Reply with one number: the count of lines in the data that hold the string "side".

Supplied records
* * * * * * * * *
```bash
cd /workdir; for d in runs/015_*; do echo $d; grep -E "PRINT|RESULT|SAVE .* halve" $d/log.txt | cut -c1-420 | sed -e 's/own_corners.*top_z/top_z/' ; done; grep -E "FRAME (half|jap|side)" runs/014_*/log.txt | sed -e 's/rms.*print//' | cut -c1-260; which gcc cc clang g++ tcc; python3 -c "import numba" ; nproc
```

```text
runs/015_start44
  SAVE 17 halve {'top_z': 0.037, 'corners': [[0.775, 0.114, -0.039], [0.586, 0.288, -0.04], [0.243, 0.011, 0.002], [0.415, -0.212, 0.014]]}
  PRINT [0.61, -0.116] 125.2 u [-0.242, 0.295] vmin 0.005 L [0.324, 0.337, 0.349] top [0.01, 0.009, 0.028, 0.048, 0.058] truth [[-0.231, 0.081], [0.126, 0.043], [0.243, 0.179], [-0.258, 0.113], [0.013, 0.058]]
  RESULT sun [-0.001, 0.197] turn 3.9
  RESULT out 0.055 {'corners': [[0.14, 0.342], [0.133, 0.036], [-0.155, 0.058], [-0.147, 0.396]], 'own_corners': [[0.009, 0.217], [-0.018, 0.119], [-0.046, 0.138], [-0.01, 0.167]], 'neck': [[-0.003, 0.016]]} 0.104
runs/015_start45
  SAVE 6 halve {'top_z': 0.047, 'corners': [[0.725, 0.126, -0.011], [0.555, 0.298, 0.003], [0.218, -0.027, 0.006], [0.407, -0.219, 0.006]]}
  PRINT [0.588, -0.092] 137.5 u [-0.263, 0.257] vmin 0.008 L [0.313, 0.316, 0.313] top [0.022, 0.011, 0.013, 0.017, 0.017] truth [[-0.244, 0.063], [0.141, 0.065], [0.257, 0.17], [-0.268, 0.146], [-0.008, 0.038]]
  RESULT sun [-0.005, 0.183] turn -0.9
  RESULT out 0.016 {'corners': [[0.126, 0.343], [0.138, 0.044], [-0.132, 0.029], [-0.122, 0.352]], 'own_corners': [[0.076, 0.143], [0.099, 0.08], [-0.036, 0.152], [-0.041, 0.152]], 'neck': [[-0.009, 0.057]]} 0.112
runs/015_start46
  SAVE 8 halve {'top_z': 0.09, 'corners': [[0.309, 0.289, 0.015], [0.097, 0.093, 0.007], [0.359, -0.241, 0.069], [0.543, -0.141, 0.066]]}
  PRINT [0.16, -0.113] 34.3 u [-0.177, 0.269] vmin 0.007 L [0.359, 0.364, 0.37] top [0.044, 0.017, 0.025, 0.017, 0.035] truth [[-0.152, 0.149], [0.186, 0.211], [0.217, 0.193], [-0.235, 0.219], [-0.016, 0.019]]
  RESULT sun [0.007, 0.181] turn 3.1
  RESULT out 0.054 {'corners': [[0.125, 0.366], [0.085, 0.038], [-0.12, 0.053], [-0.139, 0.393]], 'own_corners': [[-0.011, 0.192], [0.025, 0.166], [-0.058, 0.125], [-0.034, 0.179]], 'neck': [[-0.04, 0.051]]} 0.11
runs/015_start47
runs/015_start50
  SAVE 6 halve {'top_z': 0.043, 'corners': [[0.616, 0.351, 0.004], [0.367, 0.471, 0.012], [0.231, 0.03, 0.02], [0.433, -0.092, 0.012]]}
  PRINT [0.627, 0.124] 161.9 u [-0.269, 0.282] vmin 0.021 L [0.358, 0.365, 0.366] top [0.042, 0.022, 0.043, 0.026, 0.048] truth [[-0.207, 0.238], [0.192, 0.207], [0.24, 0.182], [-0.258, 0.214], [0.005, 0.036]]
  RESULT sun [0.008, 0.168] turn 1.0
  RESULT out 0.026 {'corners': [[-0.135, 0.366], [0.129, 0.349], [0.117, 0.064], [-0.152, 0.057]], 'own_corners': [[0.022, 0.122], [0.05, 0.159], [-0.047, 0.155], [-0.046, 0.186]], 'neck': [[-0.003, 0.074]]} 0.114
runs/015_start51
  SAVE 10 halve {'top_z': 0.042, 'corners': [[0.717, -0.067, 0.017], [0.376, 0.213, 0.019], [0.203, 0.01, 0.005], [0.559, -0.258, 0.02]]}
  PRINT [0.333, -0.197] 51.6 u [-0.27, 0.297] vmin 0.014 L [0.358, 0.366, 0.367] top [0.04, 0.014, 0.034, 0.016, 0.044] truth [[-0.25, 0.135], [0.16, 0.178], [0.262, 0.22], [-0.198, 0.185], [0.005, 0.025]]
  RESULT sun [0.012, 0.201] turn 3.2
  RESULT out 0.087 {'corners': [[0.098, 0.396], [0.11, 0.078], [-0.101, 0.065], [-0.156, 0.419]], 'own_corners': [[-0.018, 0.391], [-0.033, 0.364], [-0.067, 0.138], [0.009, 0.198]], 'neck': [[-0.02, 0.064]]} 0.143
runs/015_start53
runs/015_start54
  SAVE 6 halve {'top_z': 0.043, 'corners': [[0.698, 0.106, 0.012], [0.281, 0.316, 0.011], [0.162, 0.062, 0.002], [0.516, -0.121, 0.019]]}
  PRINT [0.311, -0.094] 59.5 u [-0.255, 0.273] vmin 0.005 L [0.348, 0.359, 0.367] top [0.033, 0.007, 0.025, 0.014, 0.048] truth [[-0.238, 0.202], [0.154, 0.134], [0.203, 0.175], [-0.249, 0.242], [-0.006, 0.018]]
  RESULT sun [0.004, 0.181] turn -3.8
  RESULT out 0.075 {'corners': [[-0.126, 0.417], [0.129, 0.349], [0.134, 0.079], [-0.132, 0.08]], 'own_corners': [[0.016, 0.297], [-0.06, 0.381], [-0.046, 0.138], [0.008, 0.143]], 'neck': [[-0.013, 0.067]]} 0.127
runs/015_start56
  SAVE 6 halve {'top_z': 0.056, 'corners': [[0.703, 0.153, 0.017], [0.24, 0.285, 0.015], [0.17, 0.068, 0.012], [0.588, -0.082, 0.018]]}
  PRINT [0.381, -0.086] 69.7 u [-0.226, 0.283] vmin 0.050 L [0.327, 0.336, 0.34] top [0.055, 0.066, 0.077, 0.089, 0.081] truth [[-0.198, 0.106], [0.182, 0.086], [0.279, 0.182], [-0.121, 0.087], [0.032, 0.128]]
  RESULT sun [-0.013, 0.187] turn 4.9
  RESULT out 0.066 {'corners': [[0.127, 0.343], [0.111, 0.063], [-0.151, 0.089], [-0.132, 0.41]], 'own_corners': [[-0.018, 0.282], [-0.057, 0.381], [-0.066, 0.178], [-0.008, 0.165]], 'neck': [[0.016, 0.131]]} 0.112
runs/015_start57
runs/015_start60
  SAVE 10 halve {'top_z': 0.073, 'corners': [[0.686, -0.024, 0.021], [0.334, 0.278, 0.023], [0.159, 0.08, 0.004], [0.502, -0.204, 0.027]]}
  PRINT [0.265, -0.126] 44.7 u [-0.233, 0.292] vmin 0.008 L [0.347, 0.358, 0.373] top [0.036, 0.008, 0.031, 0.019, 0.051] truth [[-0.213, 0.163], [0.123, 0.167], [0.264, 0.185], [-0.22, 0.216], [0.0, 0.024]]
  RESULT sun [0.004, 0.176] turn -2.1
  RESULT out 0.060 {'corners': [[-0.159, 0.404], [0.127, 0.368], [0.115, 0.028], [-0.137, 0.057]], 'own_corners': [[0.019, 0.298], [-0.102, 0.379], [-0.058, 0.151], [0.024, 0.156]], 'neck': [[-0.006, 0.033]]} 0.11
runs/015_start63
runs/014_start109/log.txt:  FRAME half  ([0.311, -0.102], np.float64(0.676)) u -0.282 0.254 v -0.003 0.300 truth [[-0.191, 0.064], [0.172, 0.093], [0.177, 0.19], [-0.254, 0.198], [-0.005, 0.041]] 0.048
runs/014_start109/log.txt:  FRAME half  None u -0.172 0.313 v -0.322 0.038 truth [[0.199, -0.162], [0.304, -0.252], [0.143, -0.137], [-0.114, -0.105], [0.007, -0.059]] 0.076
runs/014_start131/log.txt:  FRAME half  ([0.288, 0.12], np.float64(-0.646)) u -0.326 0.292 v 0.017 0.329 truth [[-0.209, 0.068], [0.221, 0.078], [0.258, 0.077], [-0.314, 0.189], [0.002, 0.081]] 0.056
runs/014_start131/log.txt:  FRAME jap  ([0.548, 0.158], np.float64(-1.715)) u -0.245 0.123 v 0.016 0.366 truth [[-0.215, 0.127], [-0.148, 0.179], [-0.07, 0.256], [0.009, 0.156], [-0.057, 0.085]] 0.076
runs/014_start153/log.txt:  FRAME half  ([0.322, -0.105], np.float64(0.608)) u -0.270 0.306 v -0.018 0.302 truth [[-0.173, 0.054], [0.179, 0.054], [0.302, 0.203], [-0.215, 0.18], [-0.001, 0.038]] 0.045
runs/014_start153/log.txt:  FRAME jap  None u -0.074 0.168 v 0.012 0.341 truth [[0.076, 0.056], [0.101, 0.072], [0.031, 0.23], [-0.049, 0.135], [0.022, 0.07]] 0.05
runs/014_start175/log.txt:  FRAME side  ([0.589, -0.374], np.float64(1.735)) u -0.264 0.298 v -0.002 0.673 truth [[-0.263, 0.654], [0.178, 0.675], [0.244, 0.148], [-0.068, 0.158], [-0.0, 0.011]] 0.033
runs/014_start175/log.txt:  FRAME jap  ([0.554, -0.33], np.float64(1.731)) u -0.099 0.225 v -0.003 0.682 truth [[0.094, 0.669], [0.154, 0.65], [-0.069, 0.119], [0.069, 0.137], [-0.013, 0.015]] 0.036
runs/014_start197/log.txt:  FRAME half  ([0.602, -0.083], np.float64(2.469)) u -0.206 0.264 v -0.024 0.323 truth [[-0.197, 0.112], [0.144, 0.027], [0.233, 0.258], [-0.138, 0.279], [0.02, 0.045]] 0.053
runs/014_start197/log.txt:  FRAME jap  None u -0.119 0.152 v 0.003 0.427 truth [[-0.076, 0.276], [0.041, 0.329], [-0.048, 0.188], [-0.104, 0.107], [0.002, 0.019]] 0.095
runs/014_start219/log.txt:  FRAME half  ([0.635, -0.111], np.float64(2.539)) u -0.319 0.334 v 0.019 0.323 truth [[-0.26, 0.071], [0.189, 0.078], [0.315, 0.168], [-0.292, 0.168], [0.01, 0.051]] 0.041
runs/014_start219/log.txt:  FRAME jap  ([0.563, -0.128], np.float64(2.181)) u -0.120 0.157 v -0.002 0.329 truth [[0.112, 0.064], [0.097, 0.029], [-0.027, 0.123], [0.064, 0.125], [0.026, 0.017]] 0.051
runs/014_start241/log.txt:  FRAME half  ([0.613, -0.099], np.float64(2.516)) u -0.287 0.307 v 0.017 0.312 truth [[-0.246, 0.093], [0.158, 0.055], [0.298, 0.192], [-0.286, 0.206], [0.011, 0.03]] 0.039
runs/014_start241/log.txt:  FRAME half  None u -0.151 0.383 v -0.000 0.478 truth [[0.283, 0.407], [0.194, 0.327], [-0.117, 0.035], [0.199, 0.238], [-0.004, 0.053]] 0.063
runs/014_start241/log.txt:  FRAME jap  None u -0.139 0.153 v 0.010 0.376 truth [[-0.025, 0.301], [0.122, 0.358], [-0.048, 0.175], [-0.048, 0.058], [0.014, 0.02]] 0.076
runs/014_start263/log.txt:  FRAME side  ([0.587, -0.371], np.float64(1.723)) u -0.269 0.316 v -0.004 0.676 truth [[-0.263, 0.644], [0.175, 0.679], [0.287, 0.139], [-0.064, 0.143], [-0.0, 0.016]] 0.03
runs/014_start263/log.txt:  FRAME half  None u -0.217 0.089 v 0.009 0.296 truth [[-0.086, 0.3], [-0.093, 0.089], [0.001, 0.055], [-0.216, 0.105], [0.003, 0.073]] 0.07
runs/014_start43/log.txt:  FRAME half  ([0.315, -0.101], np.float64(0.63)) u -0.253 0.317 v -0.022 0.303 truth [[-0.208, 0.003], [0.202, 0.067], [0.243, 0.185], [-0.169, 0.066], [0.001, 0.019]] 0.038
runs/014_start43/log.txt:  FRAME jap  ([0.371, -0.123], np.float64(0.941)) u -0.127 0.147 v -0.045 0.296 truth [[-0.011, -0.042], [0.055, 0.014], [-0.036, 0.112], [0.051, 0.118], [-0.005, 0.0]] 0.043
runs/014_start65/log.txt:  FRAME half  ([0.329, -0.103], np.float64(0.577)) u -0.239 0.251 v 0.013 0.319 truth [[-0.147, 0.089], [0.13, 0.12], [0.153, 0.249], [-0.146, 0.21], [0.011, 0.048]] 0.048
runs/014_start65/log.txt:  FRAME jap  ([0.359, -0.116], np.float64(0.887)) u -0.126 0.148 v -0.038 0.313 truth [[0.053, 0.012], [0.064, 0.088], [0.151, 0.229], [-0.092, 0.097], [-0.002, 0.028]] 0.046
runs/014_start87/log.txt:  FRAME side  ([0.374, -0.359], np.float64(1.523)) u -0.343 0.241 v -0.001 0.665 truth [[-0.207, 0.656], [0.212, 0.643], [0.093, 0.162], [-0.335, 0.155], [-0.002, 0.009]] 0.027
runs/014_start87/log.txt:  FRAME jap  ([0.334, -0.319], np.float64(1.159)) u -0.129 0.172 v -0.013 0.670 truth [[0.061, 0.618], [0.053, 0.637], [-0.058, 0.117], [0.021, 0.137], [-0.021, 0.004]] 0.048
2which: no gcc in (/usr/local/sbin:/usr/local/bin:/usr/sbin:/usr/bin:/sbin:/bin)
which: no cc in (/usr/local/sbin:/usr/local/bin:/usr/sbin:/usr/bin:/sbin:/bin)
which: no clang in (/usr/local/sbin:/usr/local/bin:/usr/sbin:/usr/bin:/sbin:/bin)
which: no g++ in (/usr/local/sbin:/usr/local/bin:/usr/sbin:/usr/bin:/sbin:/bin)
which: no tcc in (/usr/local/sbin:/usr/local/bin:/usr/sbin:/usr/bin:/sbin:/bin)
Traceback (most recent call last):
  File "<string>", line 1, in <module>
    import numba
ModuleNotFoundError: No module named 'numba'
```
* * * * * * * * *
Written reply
4